伊藤忠商事の人事・総務部の甲斐元和採用・人材マネジメント室長は「今年(2017年入社)は、三菱商事から内定を取ったがウチに来るという学生が一人、二人ではなく、けっこういた。採用でも2強になった」と話す。
一昔前ならば総合商社の就活人気は三菱と三井物産が圧倒的で、伊藤忠のライバルは丸紅だった。したがって、学生が三菱と伊藤忠の内定を取った場合、迷わず三菱に行くといっても過言ではなかった。
今年、財閥系商社の内定を取ったある大学の学生は、「内定者と話をすると、三菱、三井、伊藤忠を並列的に見ている学生が少なくないと感じた」と話す。商社希望だという早稲田大学の学生は「自分の中では、三菱、伊藤忠、次に三井。伊藤忠が利益トップといっても、いつ何が起こるかわからない。ブランドでは三菱が別格だと思う」と分析している。
一方、複数社が発表する就職人気ランキングの中には、三菱と三井の順位が著しく低下したケースもあった(図表1)。

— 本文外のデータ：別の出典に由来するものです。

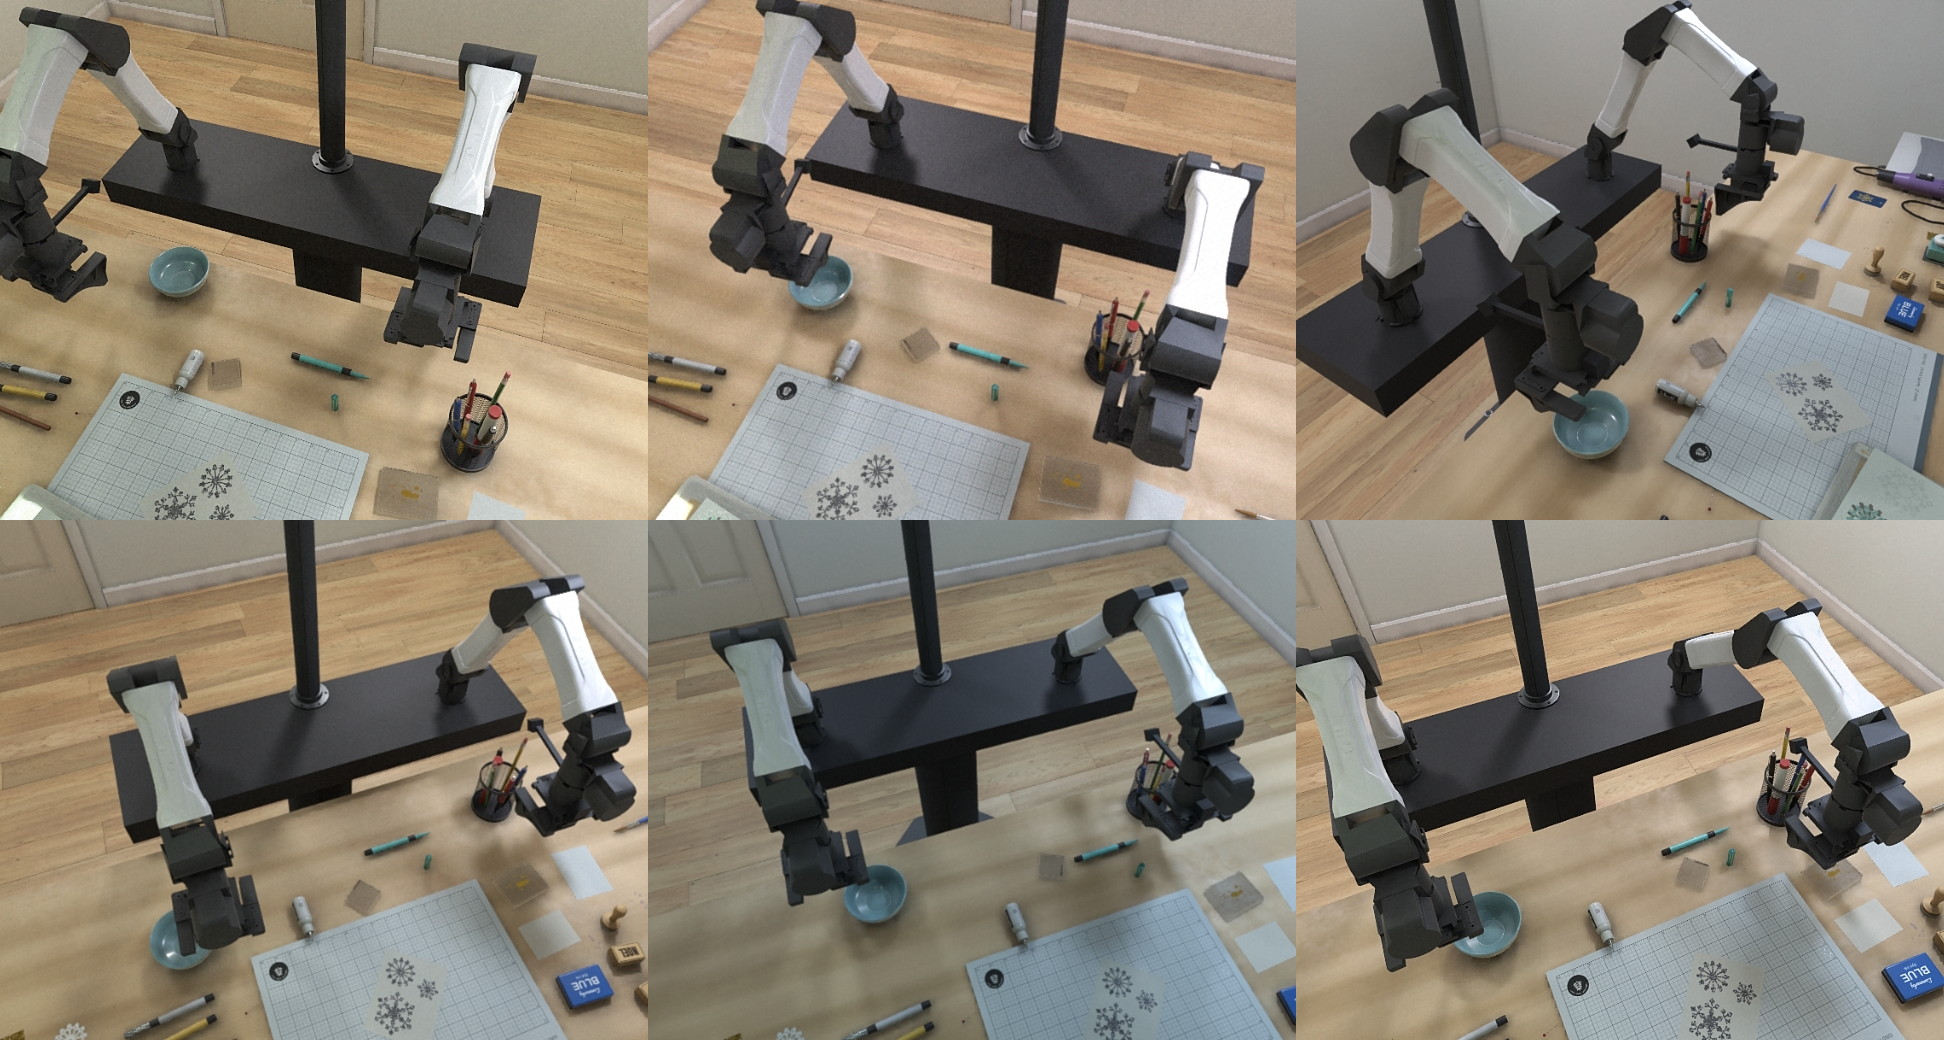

調査は今年2月から4月上旬。この間にあったのが、財閥系2社が資源事業の減損で赤字に転落する業績修正の発表だ。明暗が分かれた業績動向が学生の投票に少なからず影響したのかもしれない。下表で伊藤忠の順位が総じて高いのは、「三菱、三井は高嶺の花。伊藤忠は手の届く存在」と考える学生の票を集めているとも考えられる。